El Gobierno nacional envió al Congreso un proyecto de reforma integral del Código Penal, con un esquema que endurece las sanciones para delitos graves como homicidio, robo, narcotráfico, abuso infantil, trata de personas y casos de tránsito con conducción imprudente.

La reforma implica, entre otras cosas, elevar los mínimos y máximos de las condenas: por ejemplo, el homicidio simple pasaría a tener una pena máxima de 30 años (en lugar de 25), y los homicidios agravados —en los casos más graves— continuarían con prisión perpetua, ahora sin límite temporal (es decir, cárcel “de por vida”).

Además, muchos de los delitos más repudiados —como abuso sexual o homicidio agravado— dejarían de prescribir, lo que para el Gobierno representa una señal de que “el que las hace, las paga”.

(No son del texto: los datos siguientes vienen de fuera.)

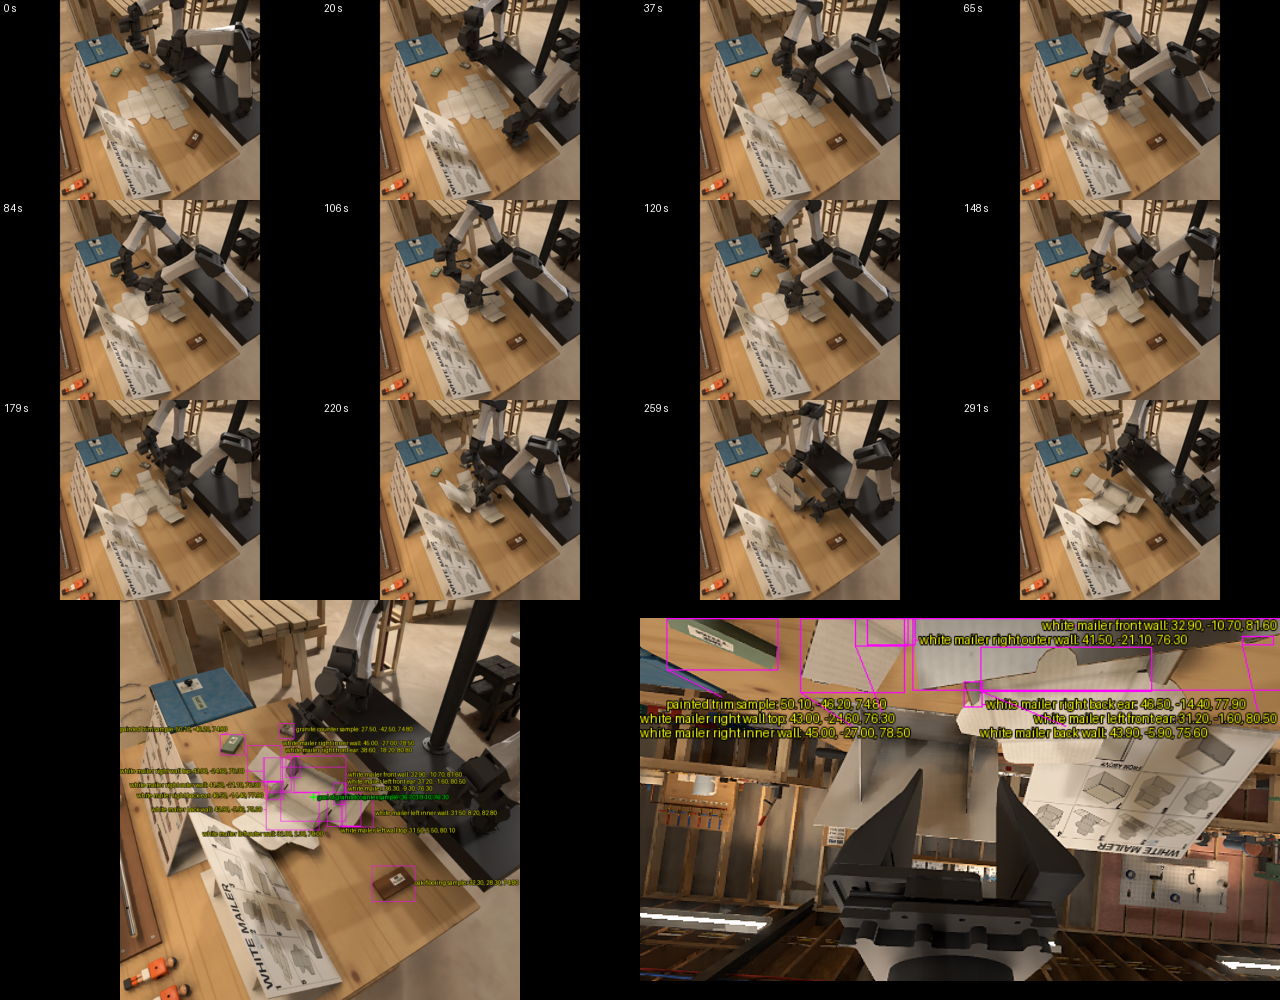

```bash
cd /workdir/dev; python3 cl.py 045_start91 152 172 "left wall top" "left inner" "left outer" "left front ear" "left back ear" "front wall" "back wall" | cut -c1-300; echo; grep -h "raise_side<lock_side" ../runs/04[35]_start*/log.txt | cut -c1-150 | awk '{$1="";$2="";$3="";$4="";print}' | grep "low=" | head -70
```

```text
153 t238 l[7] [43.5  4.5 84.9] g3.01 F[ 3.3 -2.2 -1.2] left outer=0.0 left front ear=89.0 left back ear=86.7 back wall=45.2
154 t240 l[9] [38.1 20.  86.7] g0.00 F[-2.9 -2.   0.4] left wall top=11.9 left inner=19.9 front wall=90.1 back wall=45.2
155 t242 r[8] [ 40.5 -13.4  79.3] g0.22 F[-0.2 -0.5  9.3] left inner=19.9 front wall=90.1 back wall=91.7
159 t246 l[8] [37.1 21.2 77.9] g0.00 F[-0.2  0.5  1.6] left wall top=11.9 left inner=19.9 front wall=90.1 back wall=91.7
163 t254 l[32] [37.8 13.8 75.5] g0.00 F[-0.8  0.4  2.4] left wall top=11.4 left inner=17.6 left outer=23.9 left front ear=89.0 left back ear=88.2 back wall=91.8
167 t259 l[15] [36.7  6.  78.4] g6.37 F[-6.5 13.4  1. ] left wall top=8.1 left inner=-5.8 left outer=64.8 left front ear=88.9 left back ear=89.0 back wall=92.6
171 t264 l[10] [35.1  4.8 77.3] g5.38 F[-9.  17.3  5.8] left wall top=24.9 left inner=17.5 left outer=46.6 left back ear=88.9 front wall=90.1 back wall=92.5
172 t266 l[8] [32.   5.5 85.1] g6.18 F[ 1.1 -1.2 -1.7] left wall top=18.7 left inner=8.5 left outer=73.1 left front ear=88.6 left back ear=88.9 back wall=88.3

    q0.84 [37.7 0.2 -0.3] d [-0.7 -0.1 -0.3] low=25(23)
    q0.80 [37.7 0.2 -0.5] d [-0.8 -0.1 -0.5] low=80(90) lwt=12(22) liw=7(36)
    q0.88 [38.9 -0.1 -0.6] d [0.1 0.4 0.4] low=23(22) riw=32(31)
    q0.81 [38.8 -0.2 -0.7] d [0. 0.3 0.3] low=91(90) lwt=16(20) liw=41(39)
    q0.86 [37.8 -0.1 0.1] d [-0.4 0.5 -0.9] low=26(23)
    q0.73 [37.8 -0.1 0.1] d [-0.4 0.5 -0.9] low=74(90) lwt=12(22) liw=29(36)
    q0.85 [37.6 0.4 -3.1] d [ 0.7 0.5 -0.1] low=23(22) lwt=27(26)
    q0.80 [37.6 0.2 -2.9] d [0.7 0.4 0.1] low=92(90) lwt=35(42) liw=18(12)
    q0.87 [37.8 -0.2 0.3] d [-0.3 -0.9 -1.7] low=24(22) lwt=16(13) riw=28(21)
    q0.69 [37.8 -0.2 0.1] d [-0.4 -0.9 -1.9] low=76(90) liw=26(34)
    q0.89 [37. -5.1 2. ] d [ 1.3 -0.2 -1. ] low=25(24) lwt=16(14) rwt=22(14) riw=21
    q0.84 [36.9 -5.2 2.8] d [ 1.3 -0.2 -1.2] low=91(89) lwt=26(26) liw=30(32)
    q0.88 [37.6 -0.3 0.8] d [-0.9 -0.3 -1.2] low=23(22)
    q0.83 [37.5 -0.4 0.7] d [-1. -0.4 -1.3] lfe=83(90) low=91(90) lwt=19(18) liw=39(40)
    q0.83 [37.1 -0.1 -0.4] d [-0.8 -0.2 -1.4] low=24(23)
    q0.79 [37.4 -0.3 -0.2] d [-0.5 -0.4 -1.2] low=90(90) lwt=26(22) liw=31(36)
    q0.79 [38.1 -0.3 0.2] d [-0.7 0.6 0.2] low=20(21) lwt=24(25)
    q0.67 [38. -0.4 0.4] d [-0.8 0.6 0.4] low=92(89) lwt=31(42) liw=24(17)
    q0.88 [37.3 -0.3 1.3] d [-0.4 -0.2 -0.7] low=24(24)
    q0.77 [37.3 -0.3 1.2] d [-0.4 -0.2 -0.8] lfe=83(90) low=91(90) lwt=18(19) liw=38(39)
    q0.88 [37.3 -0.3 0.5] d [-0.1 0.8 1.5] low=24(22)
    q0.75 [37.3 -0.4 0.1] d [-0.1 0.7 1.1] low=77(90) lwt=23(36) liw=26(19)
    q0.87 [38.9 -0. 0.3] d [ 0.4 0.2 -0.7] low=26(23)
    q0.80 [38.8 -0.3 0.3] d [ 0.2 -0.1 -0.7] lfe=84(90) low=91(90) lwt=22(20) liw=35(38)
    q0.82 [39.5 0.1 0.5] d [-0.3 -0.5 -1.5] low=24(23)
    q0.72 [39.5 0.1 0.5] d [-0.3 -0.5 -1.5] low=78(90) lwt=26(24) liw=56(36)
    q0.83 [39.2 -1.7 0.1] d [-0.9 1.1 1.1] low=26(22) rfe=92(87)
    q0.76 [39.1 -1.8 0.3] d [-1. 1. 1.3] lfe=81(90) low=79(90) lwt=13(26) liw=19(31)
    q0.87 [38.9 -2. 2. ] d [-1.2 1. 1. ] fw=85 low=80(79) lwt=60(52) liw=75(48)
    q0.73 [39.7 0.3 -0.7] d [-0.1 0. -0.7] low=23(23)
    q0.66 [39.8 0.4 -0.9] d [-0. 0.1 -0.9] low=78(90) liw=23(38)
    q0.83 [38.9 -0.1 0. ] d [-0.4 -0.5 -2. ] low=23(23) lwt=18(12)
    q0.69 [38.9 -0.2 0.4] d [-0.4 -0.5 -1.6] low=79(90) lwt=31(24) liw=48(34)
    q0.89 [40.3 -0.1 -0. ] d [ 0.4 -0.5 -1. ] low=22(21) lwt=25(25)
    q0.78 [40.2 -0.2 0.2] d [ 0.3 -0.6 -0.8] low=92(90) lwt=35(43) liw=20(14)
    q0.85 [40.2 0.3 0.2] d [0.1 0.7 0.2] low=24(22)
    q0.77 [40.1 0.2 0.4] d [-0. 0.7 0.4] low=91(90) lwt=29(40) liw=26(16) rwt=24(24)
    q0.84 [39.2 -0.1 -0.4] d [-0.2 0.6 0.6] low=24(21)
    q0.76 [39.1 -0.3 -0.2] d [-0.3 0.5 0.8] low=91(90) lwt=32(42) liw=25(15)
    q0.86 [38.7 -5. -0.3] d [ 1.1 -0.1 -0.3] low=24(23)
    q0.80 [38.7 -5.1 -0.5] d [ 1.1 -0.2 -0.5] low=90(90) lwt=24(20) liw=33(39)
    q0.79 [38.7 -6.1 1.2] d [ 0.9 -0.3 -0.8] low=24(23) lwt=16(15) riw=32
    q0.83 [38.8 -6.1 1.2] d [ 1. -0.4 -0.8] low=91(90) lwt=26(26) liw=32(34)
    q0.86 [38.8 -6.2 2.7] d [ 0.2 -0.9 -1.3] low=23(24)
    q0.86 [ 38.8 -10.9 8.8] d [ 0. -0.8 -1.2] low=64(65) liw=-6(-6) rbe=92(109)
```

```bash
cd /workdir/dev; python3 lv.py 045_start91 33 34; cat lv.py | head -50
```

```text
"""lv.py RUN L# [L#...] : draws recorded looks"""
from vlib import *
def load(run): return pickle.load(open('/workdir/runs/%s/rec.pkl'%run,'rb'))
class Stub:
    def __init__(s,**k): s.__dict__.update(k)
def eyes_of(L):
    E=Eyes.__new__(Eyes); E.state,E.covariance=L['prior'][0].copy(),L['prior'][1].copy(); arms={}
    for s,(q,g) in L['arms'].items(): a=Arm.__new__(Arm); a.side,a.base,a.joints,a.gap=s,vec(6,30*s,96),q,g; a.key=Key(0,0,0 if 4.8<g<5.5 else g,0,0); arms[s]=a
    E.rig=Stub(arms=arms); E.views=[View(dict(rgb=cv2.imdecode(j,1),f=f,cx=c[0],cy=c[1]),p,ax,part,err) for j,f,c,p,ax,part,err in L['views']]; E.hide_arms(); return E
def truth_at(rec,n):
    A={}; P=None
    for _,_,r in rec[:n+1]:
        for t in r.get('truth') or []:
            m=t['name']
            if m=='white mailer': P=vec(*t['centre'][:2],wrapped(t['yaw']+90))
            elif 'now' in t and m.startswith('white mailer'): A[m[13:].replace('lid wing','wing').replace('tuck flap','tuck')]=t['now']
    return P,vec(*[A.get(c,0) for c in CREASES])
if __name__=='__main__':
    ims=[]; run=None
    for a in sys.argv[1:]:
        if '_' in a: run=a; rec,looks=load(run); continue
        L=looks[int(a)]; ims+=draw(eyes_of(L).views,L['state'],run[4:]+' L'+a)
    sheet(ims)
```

Según los impulsores del proyecto, la reforma es parte de un giro respecto a lo que definen como una etapa de laxitud: se busca terminar con la “puerta giratoria” —esa percepción de impunidad resultado de penas leves, demoras, excarcelaciones o prescripciones— y recuperar la confianza ciudadana en el sistema penal.

Para justificar la medida, miembros del Ejecutivo —como la ahora ex-ministra de Seguridad, Patricia Bullrich, y el secretario de Justicia Sebastián Amerio— argumentaron que la reforma responde a “un mandato social” frente al aumento de los delitos graves, y que no puede existir impunidad cuando se trata de crímenes aberrantes o sistemáticos.

Si la iniciativa prospera, significará un cambio profundo en el régimen punitivo argentino: no sólo por los aumentos de penas, sino por la ampliación de figuras delictivas, penalizaciones más severas para la corrupción, y un énfasis en el cumplimiento real de condenas. Con esa apuesta —y con el reclamo ciudadano a cuestas— el Congreso enfrentará en los próximos meses uno de los debates más sensibles en materia de justicia desde hace décadas.